Coffee LENS – “Livelihoods, Education and Nature at Scale” – outlines the company’s first formal sustainability targets for 2025 across its global, direct coffee supply chain, covering 18 origins and a sourcing network of an estimated 424,000 farmers.
“The targets are certainly ambitious and present specific challenges if taken individually, but acted on holistically, they are very much inter-connected. Progressing on one will certainly contribute to the other,” says Rivas.
“To selec a particularly challenging target, reducing the GHG emission intensity in our supply chains by 15 percent is probably the most complex,” he remarks.

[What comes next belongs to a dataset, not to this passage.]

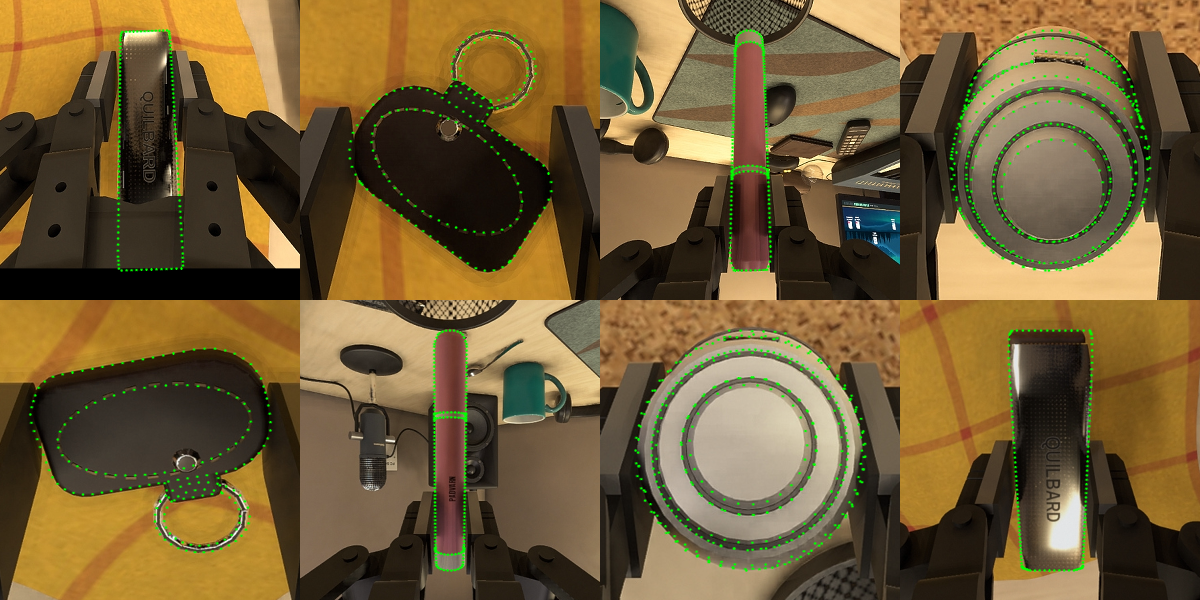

“Again, it requires a more holistic approach – in many producing origins, reducing GHG emissions can only be achieved by incentivizing smallholder farmers to adopt climate-smart production and processing practices, mainly through supporting crop productivity and incomes.”
Olam’s coffee goals
Aligned with the UN’s Sustainable Development Goals (SDGs), Coffee LENS focuses on four priority areas to improve economic opportunity, education and skills, climate action and ecosystems in the coffee sector, with the following goals:
“We have monitoring procedures in place to evaluate the effectiveness of these programmes, the levels of engagement and how mindsets evolve,” Rivas tells FoodIngredientsFirst.
“We can’t guarantee that all 10,000 young adults will take up coffee farming as a career, but through supporting children of coffee farmers, our aim is to create opportunities that their parents may not have had, whether in coffee farming or other agricultural activities.”
Through its program, Olam will also be assessing the reasons behind why such paths may not be pursued.
“Olam already works with several organisations in this capacity, and we hope the launch of our Coffee LENS strategy will generate curiosity and interest amongst our partners and other institutions willing to get involved and share their expertise with us.
The strategy will be achieved through collaboration with partners – customers, governments, financial institutions, multilateral agencies and NGOs.
Broad oversight
In total, Olam oversees 60,000 coffee farmers in Africa, Asia and South America.
“While the coffee supply chain is highly fragmented making direct access to farmers difficult, our sustainability ambitions have grown each year, promoting the importance of traceability, quality, profitable farmers and living landscapes,” comments Vivek Verma, Managing Director and CEO, Olam Coffee.
“Despite our collective efforts however, many of the complex challenges in coffee remain and are now compounded by COVID-19 imposed restrictions to markets and skilled labour squeezing incomes further,” she adds.
“Through dynamic alliances and tools such as our insights platform AtSource and buying app Olam Direct, we aim to deliver these targets by 2025, creating visible and scalable impact. As a result, we will then be able to expand those targets further, re-imagining the future of coffee.”
Consumers increasingly expect companies to invest in sustainability. “The Sustain Domain” was pegged as Innova Market Insights’ third Top Trend for 2020 earlier this year.